Manchester Gothic Festival 2014 – Day Two

The decision to hold another installment of the Manchester Gothic festival has been utterly vindicated, no doubt inspired by our glowing coverage last year! Supported by Manchester Metropolitan University’s Humanities in Public project, the festival was broader, with more events held over multiple sites – and well attended by members of the public as well as learned academics, and blagging journalists like The Blogging Goth!

Travelling from Newcastle, we weren’t able to attend the opening session of the festival, held at the International Anthony Burgess Foundation – but the very capable staff of Humanity Hallows, the student press blog, were in situ. We’ll be linking frequently to the excellent write-ups they provide as the weekend proceeds.

It is encouraging to note the event was packed and sold-out – the popularity of the Festival reflects much of what is discussed throughout Gothic Manchester. The English became fascinated with the terrifying and terrific centuries ago, and that passion remains, bringing people out in their scores to discuss the origins and ongoing nature of Gothic culture.

steampunk, gothic manchester, mosi

Photo courtesy of Ade Hunter / MMU

One of those ongoing issues is the rampant rise of Steampunk, now a subculture all of its own, and the subject of the second day’s session. At one point I tweeted a half-recalled definition of this sprawling, creative field…

…and realized I was quoting renowned Steampunk author and commentator G.D. Falksen. It’s a succinct and accurate quote, perfect for the journalist, but it still leaves a great deal unsaid! So the festival convened a session entitled What Is This Thing Called Steampunk?, held appropriately enough amidst the functional and steaming machinery of the Manchester Museum of Science and Industry.

steampunk, gothic manchester, mosi

Photo courtesy of Ade Hunter / MMU

The day began with a tour of the vast engine hall of MOSI, where Head of Collections Jack Kirby introduced us to some of the formidable engineering of the 18th and 19th centuries, that have so influenced the aesthetics of Steampunk. Many of the vast mill engines are still functioning, and it was a delightfully visual, aural and olfactory experience that brings a reality to Steampunk technology that is sadly missing from prop replicas.
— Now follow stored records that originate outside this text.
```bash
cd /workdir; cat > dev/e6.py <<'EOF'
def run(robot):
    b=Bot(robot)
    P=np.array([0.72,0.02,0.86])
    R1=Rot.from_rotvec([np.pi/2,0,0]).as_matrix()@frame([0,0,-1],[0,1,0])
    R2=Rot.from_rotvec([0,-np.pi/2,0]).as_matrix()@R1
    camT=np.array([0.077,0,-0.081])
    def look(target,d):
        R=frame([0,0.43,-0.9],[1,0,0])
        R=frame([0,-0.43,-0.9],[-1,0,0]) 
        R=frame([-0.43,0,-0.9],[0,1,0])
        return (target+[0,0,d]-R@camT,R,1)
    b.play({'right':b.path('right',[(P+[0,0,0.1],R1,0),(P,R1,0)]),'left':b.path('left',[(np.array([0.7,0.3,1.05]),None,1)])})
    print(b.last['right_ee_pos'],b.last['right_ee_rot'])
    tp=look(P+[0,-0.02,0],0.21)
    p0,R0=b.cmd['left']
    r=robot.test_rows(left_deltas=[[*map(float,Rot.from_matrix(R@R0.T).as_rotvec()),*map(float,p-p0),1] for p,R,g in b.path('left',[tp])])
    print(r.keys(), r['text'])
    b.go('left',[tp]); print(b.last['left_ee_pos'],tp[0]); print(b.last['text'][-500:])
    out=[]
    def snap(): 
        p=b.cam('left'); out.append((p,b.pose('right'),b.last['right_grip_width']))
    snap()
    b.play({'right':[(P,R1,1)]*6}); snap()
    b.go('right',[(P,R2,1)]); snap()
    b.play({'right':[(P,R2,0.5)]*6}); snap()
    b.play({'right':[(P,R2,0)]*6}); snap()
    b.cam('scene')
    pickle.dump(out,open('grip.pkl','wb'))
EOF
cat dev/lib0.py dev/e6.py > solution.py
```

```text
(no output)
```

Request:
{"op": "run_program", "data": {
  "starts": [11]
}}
steampunk, gothic manchester, mosi

Photos courtesy of Ade Hunter / MMU

Reinforcing this fact, Peter Harrow was on hand to demonstrate the amazing customised gadgets he hand makes, all of which function entirely – bar some aesthetic extras, like switches that serve no other purpose than making a satisfying clunk when you flick them! “More Use than Ornament” was the title of his presentation, and it was apt.

An entertaining and confident speaker, Peter demonstrated that most prevailing characteristic of Steampunk – the gorgeous design work, and the enthusiasm that goes into creating it. More so than any other subculture, Steampunk embraces and encourages a DIY attitude that allows people to be incredibly unique, and to go beyond the ubiquitous top hat and goggles.

Also escaping the Steampunk stereotypes were Duncan McNulty and James Hogg of the Bartitsu Amateur Forum – martial artists who teach a Victorian-era mode of self-defence that saw usage  once deployed by the estimable Sherlock Holmes! In more significant terms, certain Suffragettes also learned the skills and proved more than a match for the heavy-handed constabulary of the day. Suffragette-that-knew-jiujitsu

A crucial skill for the Steampunk as well, it incorporates fighting with an improvised weapon such as a walking stick or inconveniently non-functioning sidearm. In all cases it comes across as a methodical, simplistic and utterly effective style of self-defense that employs your assailant’s efforts against them successfully.
The Blogging Goth does not condone violence at any level – but should you be interested in a novel and potent martial art, this is the one we condone the least!


Grandville – Bryan Talbot

After this physical exertion, it was time to pursue the more cerebral side of this subculture, with some academic examinations. First was Dr. Claire Nally of Northumbria University, who amongst other projects is working on a book due in 2015 entitled Steampunk: Gender, Subculture and the Neo-Victorian. She is also, for the purposes of full disclosure, the significant other to your current author, Tim Sinister.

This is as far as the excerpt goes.